Austin was born in Lawton, Oklahoma on January 18, 1920, and attended schools in Kansas City, Missouri, Great Falls, Montana, and Minneapolis, Minnesota. Aged 15, he accepted admission to Harvard University, where he studied American history and literature. He came to know Walter Piston, and participated in the Harvard Glee Club as an accompanist. Following the completion of his master's degree at Harvard in 1940, Austin went to the Berkshire Music Center to coach opera and study counterpoint under Paul Hindemith. In 1941, Austin spent some time at the MacDowell Colony. Between 1942 and 1946, Austin served in the United States Navy. He taught at the University of Virginia for three semesters, from 1945 to 1947. He was named an assistant professor at Cornell University in 1947. Austin became an associate professor in 1950, and received his doctorate from Harvard in 1951, for the dissertation "Harmonic Rhythm in Twentieth-Century Music." Between 1952 and 1953, Austin was the recipient of a fellowship from the American Council of Learned Societies. Austin was chair of the music department from 1958 to 1963. He was promoted to a full professorship in 1959 and awarded a Guggenheim Fellowship in 1961.

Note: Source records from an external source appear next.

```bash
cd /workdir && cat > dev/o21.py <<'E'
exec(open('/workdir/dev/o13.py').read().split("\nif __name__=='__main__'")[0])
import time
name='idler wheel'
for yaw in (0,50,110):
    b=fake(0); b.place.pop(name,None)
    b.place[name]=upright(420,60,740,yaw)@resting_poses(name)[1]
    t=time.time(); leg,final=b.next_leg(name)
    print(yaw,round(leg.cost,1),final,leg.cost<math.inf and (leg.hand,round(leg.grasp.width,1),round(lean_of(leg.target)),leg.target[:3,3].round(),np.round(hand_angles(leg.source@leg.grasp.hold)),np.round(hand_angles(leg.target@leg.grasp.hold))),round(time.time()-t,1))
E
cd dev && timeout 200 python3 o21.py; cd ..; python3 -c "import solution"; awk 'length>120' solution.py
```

His book, Music in the 20th Century from Debussy through Stravinsky, published in 1966, was the first recipient of the Otto Kinkeldey Award from the American Musicological Society. It is still in print with the original publisher: W.W. Norton. He was awarded the Dent Medal by the Royal Musical Association in 1967. His book Susanna, Jeanie and The Old Folks at Home: The Songs of Stephen Foster from his time to ours, originally published by MacMillan in 1975, was reissued by the University of Illinois Press in 1987.

Austin was elected the Goldwin Smith Professor of Musicology in 1969, and the Given Foundation Professor of Musicology in 1983. He retired from Cornell in 1990, and was granted emeritus status. Over the course of his career, Austin was a member of the International Musicological Society, Royal Musical Association, Music Library Association, and the Society for Music Theory, as well as the American Musicological Society, of which he was elected an honorary member in 1996. Austin died in Ithaca, New York, on March 15, 2000, aged 80.